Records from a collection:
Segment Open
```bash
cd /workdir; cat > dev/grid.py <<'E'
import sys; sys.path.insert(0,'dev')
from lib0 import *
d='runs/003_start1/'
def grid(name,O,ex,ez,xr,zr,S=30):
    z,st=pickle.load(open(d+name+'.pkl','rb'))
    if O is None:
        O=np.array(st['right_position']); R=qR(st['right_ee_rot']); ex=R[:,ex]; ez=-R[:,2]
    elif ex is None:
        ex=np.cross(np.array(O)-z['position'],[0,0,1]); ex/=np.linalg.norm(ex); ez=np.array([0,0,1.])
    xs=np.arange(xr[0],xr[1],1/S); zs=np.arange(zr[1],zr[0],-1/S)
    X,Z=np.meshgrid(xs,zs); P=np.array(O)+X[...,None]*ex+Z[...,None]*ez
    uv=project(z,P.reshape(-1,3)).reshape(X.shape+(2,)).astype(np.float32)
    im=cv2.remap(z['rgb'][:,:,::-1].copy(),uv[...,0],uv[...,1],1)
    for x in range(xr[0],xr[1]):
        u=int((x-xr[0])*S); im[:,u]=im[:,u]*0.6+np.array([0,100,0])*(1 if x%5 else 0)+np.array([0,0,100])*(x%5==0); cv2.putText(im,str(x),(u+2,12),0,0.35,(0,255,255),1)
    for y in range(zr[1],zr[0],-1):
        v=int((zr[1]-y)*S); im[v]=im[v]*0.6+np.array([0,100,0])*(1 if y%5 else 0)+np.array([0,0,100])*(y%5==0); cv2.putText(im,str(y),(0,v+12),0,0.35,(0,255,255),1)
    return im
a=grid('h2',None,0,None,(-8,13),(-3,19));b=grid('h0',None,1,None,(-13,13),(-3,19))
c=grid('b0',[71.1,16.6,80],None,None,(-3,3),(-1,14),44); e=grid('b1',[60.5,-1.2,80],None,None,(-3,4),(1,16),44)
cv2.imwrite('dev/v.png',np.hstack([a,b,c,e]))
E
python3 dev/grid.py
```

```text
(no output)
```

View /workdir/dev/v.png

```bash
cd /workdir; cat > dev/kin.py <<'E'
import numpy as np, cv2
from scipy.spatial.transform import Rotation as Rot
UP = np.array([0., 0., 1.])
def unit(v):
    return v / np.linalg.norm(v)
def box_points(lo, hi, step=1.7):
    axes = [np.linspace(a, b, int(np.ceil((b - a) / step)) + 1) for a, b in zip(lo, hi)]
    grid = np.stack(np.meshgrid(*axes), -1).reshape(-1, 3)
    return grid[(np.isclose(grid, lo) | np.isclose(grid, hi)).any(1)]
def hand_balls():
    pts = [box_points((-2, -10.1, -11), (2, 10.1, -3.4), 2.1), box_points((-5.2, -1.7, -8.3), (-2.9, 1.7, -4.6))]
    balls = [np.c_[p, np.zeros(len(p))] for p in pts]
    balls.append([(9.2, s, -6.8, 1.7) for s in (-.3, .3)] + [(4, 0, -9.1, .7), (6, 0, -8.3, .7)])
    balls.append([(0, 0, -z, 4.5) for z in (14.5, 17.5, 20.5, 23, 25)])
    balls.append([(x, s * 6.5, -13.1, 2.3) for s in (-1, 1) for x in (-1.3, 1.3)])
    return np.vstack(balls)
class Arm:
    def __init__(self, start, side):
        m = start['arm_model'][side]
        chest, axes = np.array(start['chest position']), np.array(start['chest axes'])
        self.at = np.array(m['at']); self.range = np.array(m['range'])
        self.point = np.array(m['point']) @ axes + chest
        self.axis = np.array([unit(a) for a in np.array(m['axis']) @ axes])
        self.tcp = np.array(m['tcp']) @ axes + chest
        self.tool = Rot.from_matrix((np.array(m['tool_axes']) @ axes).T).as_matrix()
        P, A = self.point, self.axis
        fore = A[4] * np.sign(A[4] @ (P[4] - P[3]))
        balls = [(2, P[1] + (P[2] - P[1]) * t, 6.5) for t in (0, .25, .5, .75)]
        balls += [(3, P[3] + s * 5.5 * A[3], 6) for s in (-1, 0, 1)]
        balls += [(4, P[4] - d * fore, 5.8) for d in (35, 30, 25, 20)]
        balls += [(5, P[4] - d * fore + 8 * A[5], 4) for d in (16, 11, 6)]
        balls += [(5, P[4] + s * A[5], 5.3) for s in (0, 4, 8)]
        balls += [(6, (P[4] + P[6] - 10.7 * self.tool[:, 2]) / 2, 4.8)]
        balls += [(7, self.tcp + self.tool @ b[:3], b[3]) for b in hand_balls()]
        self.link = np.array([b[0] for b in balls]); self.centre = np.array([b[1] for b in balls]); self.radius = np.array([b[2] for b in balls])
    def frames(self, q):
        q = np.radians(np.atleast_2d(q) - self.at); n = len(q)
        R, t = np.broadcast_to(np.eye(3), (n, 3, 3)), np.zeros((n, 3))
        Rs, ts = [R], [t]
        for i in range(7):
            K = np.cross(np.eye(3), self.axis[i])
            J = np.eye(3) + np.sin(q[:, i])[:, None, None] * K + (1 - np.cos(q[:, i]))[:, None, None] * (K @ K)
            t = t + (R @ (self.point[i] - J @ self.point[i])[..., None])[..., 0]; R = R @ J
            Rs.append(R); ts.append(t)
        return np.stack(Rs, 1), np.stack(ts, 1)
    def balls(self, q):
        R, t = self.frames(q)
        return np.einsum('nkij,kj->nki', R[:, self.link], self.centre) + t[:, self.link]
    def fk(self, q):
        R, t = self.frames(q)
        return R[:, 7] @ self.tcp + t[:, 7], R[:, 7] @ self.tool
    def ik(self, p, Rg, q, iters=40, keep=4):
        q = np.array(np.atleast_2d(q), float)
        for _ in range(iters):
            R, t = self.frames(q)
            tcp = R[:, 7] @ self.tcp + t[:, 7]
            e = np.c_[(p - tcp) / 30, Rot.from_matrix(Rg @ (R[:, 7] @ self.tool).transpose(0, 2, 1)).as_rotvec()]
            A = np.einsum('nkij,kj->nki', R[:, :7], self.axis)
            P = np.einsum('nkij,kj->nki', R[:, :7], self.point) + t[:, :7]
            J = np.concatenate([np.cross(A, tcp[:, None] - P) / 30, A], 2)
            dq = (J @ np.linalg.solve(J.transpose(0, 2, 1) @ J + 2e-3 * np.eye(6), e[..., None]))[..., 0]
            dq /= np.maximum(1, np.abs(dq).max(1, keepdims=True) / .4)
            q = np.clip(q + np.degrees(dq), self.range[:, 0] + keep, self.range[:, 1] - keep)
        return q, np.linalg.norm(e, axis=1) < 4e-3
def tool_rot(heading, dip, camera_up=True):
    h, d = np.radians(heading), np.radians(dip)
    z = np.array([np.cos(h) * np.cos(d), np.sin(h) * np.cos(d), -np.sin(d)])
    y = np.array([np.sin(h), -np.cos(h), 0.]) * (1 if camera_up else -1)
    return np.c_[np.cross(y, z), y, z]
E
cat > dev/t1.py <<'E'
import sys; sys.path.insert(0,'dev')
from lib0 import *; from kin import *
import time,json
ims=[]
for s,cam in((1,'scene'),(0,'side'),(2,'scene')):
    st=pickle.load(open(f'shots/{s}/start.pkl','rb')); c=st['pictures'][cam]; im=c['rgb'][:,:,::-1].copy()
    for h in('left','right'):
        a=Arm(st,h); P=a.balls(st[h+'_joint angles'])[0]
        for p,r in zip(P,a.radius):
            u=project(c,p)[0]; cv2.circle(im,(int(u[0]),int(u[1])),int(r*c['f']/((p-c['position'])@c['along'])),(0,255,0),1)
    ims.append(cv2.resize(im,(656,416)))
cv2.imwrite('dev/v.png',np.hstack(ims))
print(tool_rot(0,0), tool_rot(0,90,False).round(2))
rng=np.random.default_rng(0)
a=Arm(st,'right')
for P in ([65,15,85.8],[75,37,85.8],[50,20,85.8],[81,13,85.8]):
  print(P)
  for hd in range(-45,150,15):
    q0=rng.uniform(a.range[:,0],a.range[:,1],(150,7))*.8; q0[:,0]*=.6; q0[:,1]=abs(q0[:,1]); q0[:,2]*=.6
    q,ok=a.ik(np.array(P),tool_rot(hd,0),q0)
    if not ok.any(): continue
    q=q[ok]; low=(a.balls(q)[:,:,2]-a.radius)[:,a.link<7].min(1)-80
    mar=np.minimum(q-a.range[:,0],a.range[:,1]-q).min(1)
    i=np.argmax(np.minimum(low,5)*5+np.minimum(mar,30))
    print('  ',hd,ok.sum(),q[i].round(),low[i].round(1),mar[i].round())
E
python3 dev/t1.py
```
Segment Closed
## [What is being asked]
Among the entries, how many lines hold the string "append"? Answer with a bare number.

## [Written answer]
5